Texas governor vetoes bill intended to prevent pay discrimination

[JURIST] Texas Governor Rick Perry [official website] on Friday vetoed [press release] a bill [HB 950 text] intended to prevent payment discrimination and make it easier for women to obtain equal pay. The bill was passed by the Texas House on April 25 in a 79-50 vote, and by the Senate [official websites] on May 22 with a vote of 16-15. In a press release, Perry explained that he vetoed the proposed bill because it "duplicates federal law, which already allows employees who feel they have been discriminated against through compensation to file a claim with the US Equal Employment Opportunity Commission [official website]." Had the bill passed, it would have put Texas state laws in line with the federal Lily Ledbetter Fair Pay Act [S.181 materials]. Forty-two states have passed similar equal pay bills.

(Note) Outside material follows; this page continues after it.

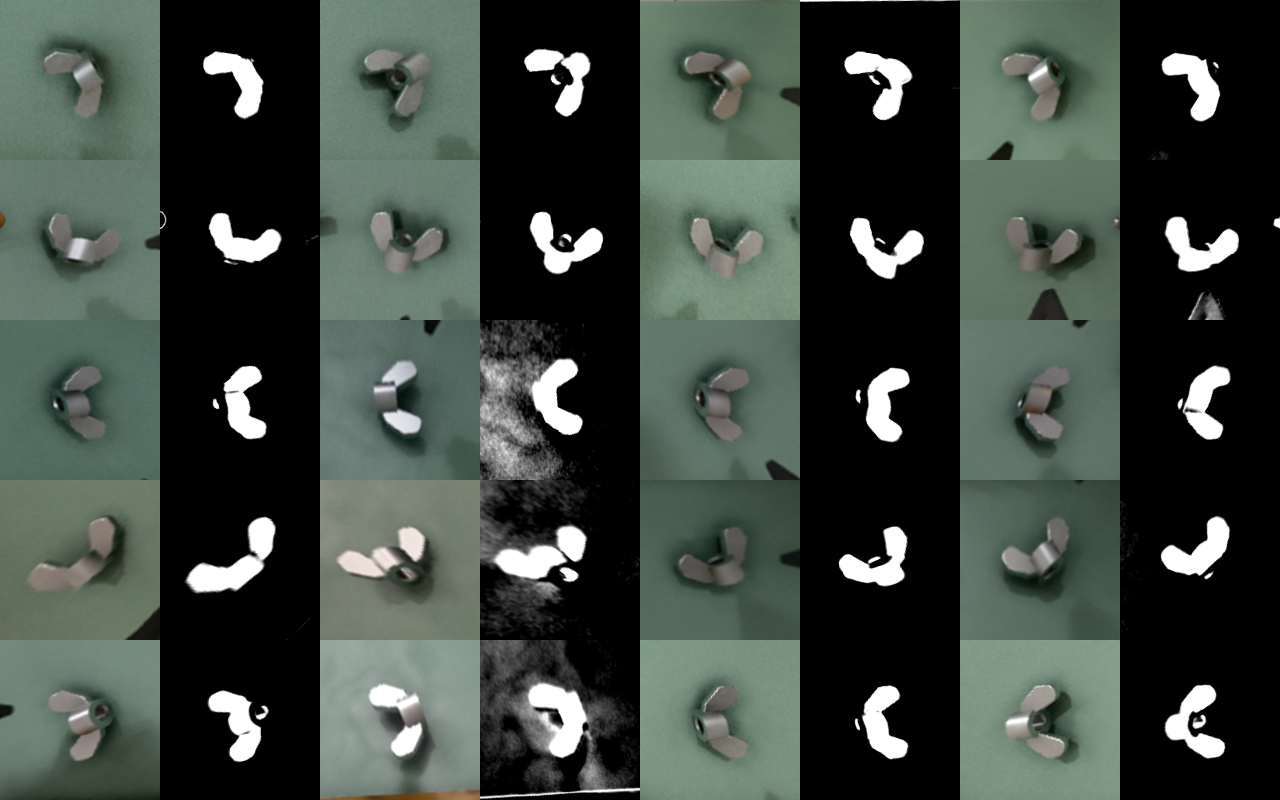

In January 2009 US President Barack Obama signed into law [JURIST report] the Lilly Ledbetter Fair Pay Act of 2009, extending the deadline for employees to sue their employers for unequal pay discrimination under a disparate treatment theory. The law's "clarification" of equal pay protections effectively overturned the 2007 Supreme Court decision in Ledbetter v. Goodyear Tire & Rubber Co [opinion, PDF; JURIST report], which held that "a pay-setting decision is a discrete act that occurs at a particular point in time" and that the statutory period for filing a discrimination claim with the EEOC begins when that discrete act occurs. The new law altered Title VII of the Civil Rights Act of 1964 [text] to clarify that the six-month statute of limitations controlling racial, gender, or national origin employment discrimination suits is applicable to each instance of a discriminatory practice, including the receipt of each paycheck, not only to the initial discriminatory act. The initial lawsuit was brought by Lilly Ledbetter, a Goodyear employee for 19 years, who alleged that she received less pay than male counterparts because of gender discrimination. The Supreme Court upheld the US Court of Appeals for the Eleventh Circuit's reversal [opinion, PDF] of a district court decision awarding Ledbetter $360,000 in damages.